Scientists at the University of Pennsylvania’s Perelman School of Medicine report that engineered CARTmeso cells, which are designed to direct antitumor immune responses toward tumors that carry mesothelin, showed antitumor activity in two patients with advanced cancers that had not responded to prior treatments. They published their study (“Mesothelin-Specific Chimeric Antigen Receptor mRNA-Engineered T Cells Induce Antitumor Activity in Solid Malignancies”) in Cancer Immunology Research.

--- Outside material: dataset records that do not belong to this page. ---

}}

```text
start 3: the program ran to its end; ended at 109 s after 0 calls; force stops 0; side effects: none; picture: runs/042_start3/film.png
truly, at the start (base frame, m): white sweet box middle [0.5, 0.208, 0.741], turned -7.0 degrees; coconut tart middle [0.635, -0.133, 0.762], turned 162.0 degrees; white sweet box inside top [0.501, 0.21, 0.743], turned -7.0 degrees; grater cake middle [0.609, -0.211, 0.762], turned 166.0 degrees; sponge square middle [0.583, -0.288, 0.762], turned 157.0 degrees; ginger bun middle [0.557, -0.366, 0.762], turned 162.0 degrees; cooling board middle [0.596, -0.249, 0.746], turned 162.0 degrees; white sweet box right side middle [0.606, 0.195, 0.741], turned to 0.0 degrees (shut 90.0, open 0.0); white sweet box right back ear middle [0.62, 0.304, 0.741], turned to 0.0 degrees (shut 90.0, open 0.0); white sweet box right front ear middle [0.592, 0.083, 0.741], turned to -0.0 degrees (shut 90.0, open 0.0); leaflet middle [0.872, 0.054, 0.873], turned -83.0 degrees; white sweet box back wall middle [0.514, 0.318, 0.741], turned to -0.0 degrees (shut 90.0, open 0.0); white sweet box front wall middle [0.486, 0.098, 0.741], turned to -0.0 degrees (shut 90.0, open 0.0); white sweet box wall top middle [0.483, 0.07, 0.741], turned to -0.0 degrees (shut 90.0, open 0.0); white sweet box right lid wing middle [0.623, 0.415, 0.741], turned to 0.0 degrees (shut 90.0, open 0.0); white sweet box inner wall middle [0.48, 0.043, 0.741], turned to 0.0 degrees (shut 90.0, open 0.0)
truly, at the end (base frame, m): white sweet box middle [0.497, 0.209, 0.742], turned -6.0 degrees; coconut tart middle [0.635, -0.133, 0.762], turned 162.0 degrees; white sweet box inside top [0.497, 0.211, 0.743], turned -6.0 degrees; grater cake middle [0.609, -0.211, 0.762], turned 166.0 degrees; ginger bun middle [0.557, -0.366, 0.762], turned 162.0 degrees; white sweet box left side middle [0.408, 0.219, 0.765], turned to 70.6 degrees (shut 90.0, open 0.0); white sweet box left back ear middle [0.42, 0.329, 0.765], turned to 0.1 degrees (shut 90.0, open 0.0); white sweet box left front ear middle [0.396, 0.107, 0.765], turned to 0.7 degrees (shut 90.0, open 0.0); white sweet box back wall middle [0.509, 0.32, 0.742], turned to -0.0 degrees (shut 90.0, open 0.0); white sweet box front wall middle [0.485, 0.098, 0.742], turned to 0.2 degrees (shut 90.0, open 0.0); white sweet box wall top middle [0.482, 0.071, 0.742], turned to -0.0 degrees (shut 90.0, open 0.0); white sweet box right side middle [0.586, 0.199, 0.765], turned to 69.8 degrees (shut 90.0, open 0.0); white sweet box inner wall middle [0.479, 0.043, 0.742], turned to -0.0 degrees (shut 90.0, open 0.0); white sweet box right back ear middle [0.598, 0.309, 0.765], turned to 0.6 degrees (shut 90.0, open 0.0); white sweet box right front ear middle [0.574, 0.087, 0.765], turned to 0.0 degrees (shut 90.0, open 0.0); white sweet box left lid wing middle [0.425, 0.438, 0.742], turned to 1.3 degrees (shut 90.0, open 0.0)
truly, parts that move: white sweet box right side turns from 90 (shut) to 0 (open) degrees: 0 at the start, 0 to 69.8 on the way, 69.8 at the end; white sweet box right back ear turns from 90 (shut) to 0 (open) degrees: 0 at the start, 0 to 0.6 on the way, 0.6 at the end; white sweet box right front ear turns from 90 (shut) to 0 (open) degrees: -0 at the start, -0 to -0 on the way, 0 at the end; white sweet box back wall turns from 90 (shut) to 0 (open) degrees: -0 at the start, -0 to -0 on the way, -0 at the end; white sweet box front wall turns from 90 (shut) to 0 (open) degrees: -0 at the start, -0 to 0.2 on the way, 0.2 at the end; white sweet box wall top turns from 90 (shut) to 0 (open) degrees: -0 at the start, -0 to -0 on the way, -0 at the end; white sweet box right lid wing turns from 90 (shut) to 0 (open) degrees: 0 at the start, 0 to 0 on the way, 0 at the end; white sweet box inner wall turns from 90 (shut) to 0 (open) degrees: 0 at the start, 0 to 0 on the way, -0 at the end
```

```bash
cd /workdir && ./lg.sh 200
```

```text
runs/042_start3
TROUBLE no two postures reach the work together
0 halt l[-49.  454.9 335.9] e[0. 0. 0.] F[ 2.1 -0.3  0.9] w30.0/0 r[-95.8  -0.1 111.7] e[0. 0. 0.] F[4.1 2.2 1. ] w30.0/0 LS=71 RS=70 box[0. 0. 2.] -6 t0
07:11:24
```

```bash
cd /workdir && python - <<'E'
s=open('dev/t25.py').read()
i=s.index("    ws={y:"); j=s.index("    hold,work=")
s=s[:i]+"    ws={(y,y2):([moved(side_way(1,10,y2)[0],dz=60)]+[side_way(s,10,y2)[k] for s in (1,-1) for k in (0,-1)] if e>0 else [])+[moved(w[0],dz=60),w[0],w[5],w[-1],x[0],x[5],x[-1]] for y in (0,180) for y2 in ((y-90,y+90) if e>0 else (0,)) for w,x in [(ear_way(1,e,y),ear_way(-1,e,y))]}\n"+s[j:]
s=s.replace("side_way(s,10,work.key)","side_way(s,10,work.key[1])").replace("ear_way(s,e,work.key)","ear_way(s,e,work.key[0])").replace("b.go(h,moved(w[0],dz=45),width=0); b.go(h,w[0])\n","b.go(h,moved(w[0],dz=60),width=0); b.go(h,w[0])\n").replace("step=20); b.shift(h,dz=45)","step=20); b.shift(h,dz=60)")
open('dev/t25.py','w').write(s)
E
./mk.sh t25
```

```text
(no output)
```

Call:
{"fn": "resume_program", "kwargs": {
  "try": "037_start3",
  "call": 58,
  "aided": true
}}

Chimeric antigen receptor T cells (CAR T cells) are a form of personalized cell therapy that uses T cells from patients. After T cells are harvested, they are engineered to bear a molecule that allows them to attach to a specific protein carried by the patient’s cancer cells and to be triggered to kill the cancer cells when they do so. CAR T cells have shown early promising results for patients with some types of leukemia and lymphoma. However, they have not been successful for solid cancers, one of the major issues being toxicity. Because normal cells express the CAR T cell target protein, albeit at lower levels than cancer cells, the engineered T cells recognize and attack the normal cells as well the cancer cells, causing off-target toxicity.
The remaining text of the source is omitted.